Alla vigilia del primo giorno di riposo, frazione impegnativa per i corridori del Giro d’Italia numero 103, che dovranno affrontare il temuto tappone appenninico. Domenica 11 ottobre infatti si va da San Salvo, località balneare della provincia di Chieti, fino a Roccaraso, in provincia de L’Aquila, su un percorso di 208 km e ben quattro Gran Premi della Montagna, compreso l’arrivo all’Aremogna.

Il percorso della 9^ tappa

La nona tappa del Giro d’Italia 2020 partirà dalla marina di San Salvo, e precisamente dal lungomare Cristoforo Colombo, per affrontare una delle frazioni più dure della corsa. Dopo i primi 60 km abbastanza tranquilli, si inizierà a fare sul serio a cominciare dallo sprint valevole per il primo traguardo volante di tappa, a Guardiagrele.

Un breve tratto di discesa anticiperà la prima salita di giornata verso Passo Lanciano (G.P.M. di 1° categoria). Si tratta di una salita di 12,7 km con una pendenza media del 6,9%, con un tratto al 14% nei primi 3 km. Superata la vetta posta a 1310 metri s.l.m., ci sarà una lunga discesa e si entrerà nella provincia di Pescara.

Dopo il rifornimento la strada continuerà a salire per raggiungere il G.P.M. di Passo San Leonardo (2° categoria) a quota 1282 metri s.l.m. Una ascesa di 13,8 km con una pendenza pressoché costante al 4,5%. Neanche il tempo di rifiatare che si inizierà la salita di 10 km, verso Bosco di Sant’Antonio, dove è posto il G.P.M. di 2° categoria, a quota 1337 metri s.l.m.

Negli ultimi 20 km la corsa attraverserà Pescocostanzo e Rivisondoli, dove è ubicato il secondo traguardo volante di tappa, prima di arrivare a Roccaraso per il finale.

Il traguardo sarà ubicato presso l’altopiano dell’Aremogna a quota 1658 metri s.l.m. (G.P.M. di 1° categoria), si tratta del secondo arrivo in salita della corsa, dopo quello sull’Etna.

La salita finale, lunga 9,6 km e con una pendenza media del 5,7%, può dividersi in una prima parte, di circa 5 km con ascesa costante al 6% e, dopo un paio di km di leggera discesa, seguita dal tratto conclusivo più impegnativo.
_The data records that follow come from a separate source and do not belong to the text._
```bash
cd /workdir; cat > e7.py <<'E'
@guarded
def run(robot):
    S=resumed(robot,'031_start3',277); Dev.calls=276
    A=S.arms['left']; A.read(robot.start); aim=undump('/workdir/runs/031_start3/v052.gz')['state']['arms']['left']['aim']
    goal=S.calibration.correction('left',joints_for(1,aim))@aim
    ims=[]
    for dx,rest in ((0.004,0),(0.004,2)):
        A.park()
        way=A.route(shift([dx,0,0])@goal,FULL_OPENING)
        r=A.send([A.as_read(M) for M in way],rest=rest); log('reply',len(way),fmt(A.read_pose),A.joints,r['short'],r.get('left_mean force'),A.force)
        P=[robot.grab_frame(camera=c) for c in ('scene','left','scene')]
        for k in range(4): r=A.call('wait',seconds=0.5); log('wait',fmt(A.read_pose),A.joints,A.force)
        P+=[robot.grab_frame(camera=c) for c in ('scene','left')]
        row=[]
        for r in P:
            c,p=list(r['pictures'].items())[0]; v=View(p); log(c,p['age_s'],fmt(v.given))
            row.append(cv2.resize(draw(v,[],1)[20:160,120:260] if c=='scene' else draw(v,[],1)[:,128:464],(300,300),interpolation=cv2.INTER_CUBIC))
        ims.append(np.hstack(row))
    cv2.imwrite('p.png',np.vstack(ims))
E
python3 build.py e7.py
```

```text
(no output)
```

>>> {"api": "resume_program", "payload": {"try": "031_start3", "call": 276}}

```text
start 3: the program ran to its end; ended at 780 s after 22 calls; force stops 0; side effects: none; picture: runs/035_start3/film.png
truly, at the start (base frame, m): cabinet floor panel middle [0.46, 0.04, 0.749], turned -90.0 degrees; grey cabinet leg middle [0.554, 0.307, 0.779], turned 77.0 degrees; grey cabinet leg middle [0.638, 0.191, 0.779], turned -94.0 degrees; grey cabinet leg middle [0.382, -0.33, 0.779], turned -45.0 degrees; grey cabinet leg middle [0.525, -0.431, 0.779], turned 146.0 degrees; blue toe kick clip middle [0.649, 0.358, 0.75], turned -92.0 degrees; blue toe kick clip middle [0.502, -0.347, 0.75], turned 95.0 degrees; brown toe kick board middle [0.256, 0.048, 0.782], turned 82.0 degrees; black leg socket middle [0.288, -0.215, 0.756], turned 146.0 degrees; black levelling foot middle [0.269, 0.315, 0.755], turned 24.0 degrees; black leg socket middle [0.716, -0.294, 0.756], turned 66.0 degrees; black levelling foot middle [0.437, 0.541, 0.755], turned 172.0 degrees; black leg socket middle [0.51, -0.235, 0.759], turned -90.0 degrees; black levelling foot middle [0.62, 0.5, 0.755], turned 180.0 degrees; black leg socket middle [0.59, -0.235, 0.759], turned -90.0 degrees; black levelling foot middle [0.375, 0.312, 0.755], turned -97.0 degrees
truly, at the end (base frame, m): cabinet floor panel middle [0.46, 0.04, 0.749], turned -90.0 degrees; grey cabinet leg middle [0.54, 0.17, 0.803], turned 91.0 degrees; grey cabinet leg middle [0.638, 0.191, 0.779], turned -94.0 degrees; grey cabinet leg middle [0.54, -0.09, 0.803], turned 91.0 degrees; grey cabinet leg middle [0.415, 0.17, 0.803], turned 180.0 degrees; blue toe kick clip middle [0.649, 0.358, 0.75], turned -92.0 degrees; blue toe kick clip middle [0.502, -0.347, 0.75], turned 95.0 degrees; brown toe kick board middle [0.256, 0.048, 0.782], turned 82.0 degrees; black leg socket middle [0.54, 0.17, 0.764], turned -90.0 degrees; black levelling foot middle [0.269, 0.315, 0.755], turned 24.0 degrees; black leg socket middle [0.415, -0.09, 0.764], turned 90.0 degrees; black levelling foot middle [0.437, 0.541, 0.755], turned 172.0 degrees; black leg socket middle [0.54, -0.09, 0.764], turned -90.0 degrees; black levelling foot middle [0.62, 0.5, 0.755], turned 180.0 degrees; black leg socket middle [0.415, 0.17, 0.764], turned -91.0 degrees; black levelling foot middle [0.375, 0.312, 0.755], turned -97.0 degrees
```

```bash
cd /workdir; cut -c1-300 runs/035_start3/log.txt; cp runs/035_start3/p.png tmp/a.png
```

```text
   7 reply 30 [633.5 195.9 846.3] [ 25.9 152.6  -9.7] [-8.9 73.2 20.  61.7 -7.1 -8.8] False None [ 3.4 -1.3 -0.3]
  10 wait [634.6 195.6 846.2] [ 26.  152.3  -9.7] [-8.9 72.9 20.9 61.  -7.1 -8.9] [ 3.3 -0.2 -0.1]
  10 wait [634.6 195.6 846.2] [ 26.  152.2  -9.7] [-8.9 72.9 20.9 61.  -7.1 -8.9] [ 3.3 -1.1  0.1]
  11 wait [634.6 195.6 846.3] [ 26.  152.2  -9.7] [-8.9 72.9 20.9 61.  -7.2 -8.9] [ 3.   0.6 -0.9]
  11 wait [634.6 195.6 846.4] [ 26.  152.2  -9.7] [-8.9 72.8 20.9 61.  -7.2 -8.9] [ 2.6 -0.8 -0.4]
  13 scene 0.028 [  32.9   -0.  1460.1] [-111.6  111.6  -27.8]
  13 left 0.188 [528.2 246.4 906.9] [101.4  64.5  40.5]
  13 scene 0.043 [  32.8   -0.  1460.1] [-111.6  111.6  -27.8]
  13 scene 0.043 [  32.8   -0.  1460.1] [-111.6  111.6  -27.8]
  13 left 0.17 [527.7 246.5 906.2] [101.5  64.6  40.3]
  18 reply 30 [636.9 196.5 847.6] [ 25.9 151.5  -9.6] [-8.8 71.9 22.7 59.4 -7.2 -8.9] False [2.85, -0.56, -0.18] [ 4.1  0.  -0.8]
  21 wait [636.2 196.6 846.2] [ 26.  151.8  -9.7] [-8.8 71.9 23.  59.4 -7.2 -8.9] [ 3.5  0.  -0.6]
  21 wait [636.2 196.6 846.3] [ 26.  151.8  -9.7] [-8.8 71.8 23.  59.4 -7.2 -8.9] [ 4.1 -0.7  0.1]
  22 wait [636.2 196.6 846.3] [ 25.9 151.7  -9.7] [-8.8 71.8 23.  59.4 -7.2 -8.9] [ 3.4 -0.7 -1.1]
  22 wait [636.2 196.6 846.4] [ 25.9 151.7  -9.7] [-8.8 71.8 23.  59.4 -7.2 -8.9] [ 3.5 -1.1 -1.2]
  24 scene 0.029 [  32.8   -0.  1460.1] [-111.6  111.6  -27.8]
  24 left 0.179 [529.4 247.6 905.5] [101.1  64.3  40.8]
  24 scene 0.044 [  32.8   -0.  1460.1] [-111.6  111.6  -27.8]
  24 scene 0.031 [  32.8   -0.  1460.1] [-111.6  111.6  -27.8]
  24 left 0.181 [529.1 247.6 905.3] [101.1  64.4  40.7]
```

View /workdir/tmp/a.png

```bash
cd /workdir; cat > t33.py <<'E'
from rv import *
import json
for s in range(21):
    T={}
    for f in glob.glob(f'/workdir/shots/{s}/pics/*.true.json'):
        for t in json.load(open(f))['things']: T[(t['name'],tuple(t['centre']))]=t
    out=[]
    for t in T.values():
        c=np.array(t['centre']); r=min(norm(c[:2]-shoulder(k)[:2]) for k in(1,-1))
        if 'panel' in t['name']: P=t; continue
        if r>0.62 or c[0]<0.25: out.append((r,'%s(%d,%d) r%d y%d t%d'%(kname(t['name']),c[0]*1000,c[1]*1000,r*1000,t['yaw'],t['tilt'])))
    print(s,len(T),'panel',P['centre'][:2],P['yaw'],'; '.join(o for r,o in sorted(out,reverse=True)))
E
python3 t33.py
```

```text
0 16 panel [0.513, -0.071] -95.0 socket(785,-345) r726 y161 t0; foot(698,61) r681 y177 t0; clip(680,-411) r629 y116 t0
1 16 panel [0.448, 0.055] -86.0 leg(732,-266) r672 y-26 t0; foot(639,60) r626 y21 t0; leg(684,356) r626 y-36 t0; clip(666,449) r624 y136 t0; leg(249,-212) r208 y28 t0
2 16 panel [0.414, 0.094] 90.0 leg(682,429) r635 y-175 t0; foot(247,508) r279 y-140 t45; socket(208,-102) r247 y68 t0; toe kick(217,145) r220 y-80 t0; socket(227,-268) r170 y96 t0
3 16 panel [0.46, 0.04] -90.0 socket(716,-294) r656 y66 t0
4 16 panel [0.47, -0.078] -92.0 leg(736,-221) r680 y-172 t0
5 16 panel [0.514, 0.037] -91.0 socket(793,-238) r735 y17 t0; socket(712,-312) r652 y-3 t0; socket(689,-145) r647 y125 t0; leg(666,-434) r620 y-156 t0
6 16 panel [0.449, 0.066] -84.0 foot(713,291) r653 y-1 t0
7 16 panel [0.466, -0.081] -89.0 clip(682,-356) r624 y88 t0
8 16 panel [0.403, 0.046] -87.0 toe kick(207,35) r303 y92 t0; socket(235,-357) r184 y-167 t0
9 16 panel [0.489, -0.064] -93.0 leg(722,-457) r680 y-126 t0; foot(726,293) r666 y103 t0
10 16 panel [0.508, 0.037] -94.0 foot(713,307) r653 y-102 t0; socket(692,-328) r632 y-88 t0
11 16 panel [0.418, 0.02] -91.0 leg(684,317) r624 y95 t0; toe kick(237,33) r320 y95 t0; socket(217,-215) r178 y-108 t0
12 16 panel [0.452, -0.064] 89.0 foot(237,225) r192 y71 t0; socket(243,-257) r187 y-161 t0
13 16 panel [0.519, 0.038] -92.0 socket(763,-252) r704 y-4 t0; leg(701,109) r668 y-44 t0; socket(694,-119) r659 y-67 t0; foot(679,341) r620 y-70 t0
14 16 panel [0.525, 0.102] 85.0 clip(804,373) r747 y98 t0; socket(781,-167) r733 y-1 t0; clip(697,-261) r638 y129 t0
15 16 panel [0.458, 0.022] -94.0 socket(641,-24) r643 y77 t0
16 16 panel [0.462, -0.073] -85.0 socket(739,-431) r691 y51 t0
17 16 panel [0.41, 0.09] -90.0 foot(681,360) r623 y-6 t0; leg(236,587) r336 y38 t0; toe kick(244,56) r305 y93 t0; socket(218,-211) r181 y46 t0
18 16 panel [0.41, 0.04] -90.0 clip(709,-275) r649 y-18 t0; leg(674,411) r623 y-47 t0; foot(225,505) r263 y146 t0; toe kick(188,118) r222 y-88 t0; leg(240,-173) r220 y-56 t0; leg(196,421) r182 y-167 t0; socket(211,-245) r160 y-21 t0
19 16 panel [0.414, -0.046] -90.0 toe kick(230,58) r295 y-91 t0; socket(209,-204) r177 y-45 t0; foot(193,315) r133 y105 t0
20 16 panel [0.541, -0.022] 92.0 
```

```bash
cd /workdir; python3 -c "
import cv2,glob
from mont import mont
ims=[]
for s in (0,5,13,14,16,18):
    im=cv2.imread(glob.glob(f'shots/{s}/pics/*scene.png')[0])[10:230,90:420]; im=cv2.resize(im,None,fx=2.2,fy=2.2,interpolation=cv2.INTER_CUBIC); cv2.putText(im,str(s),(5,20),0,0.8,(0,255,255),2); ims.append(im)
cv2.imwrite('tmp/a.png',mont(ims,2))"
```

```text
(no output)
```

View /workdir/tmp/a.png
Ultimo km durissimo al 12%, prima di arrivare al traguardo.

Gli orari della 9^ tappa

Partenza anticipata per la nona tappa, che prenderà il via domenica 11 ottobre alle ore 10:20 da Viale Berlinguer di San Salvo (CH). Percorsi i primi 4100 metri ad andatura turistica, i corridori raggiungeranno il km 0 sulla SS 16 per il via ufficiale alla gara.

La conclusione della tappa all’Aremogna (Roccaraso), si prevede nella fascia oraria che va dalle ore 16:06, se l’andatura sarà sui 37 m/h di media, alle 16:51, se il vincitore farà segnare una media di 33 km/h.

Il villaggio degli sponsor, della città di arrivo, sarà allestito presso il Parcheggio Piazzale valle delle Gravare, ad 1 km dallo striscione d’arrivo.

I precedenti delle sedi di tappa

È stata nel 2013, l’unica volta che San Salvo ha ospitato la partenza di una tappa del Giro d’Italia, mentre per Roccaraso si tratta dell’ottavo arrivo di una frazione della corsa rosa, per la terza volta all’Aremogna. La prima volta fu nel 1952 con la vittoria di Giorgio Albani, mentre l’anno successivo vinse Fausto Coppi.

Nel 1964 vinse il belga Walter Boucque, nel 1976 Fabrizio Fabbri, nel 1980 Bernard Hinault, nel 1987 Moreno Argentin e nel 2016 Tim Wellens.

Dopo le fatiche della nona tappa, la corsa osserverà la prima giornata di riposo per riprendere la corsa lunedì 12 ottobre con la decima tappa, da Lanciano a Tortoreto, di 177 km.